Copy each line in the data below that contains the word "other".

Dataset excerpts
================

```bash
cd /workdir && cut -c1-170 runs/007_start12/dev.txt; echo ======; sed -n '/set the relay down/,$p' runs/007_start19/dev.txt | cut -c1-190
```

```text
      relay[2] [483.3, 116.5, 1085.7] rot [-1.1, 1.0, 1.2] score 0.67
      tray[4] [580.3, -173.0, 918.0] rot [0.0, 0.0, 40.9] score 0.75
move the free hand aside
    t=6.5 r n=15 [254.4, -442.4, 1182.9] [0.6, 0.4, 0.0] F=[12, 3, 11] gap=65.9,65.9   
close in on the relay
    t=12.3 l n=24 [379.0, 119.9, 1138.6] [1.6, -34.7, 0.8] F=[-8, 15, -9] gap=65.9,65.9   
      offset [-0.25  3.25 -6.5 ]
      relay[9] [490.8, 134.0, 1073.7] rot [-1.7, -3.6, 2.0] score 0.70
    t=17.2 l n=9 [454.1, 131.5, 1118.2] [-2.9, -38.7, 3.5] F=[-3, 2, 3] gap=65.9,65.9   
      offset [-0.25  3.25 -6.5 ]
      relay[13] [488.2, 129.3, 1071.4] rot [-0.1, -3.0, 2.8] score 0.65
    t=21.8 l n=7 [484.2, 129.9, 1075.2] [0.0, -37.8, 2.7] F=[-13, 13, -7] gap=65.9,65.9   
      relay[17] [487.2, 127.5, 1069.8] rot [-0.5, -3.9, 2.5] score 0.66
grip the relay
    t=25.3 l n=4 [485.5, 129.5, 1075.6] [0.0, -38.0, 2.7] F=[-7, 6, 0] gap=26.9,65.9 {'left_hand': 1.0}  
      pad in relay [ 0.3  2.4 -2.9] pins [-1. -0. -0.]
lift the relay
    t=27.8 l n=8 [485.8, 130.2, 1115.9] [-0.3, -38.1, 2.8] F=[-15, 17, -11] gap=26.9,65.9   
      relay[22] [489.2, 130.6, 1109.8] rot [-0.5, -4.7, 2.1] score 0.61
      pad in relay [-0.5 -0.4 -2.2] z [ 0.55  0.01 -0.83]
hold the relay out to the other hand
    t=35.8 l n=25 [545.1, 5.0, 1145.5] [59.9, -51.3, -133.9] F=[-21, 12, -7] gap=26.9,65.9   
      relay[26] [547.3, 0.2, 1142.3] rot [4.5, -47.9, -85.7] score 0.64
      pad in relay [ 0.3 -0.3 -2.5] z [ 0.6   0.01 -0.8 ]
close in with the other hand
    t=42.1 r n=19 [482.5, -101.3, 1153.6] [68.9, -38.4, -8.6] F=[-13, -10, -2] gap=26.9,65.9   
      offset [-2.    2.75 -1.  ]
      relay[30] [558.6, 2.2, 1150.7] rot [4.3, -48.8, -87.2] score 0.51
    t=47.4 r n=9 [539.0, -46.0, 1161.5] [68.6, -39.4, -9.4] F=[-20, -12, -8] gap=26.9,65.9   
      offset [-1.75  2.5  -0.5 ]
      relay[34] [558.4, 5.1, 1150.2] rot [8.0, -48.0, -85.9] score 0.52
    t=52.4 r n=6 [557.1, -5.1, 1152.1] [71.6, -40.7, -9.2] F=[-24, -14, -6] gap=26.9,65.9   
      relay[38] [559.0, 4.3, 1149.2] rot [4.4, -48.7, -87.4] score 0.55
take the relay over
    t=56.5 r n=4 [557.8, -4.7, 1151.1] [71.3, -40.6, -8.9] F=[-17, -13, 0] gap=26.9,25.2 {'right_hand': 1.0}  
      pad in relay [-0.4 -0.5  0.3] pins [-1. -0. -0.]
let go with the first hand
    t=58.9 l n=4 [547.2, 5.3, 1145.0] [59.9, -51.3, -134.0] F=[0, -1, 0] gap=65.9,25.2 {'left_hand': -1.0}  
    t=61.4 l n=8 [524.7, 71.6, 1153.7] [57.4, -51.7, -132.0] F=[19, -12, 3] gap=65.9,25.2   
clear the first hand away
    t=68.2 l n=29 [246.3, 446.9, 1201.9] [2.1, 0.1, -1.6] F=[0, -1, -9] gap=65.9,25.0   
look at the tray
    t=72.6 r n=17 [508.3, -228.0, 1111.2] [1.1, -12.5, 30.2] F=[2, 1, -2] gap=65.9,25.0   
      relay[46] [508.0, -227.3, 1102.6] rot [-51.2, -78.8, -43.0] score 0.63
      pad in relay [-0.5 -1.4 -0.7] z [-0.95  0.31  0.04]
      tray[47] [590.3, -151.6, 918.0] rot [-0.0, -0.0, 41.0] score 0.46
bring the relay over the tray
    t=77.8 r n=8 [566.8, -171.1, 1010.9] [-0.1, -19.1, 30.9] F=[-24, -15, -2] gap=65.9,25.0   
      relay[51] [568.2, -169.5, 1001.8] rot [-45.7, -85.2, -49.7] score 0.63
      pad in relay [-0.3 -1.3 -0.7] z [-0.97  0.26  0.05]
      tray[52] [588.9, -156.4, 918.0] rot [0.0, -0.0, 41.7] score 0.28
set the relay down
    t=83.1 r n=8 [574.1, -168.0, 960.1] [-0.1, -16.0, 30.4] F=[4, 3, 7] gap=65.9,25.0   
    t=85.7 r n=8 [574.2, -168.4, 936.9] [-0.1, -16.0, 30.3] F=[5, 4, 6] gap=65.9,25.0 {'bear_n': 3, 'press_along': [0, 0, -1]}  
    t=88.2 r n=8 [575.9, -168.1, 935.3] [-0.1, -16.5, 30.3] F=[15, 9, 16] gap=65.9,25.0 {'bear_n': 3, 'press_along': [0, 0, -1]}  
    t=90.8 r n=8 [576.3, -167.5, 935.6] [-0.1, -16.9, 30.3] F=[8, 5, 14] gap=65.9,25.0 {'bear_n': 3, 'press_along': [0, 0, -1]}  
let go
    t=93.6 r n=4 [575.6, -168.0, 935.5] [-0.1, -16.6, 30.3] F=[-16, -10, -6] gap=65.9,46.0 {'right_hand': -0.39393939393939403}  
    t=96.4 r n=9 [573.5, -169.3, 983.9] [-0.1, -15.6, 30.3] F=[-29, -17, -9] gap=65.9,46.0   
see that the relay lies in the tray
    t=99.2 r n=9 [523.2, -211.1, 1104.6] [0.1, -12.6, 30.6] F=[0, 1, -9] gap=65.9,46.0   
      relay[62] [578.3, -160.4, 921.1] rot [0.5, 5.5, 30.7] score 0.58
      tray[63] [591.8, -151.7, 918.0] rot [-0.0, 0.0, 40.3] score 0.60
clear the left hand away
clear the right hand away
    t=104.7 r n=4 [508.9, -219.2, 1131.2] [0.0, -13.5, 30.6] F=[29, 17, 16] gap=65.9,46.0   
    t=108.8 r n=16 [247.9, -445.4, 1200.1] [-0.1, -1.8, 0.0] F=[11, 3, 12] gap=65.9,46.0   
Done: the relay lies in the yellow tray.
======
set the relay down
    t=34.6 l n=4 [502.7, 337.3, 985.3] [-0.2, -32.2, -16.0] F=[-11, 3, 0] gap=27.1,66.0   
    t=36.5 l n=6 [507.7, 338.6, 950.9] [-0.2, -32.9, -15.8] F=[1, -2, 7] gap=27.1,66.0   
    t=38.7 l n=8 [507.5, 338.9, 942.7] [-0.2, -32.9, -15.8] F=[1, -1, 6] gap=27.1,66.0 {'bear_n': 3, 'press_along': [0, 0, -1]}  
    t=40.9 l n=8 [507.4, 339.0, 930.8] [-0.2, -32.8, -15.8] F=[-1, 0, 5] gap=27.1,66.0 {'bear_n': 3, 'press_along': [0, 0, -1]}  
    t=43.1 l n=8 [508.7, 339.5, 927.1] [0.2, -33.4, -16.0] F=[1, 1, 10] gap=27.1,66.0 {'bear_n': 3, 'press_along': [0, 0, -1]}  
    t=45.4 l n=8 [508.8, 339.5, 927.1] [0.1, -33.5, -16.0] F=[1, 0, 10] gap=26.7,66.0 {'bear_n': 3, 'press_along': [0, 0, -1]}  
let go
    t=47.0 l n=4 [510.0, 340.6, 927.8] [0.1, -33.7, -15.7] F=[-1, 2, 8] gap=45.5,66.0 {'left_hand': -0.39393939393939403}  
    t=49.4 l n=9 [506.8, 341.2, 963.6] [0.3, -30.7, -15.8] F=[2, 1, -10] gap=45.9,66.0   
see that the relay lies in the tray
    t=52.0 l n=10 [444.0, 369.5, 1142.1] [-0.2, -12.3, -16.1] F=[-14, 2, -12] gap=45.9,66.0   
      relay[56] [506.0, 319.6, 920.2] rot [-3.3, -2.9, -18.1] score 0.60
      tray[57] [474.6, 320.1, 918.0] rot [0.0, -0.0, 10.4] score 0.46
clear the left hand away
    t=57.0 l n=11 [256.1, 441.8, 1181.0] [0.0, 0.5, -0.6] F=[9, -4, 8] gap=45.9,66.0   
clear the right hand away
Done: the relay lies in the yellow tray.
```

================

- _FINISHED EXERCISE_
hold the relay out to the other hand
close in with the other hand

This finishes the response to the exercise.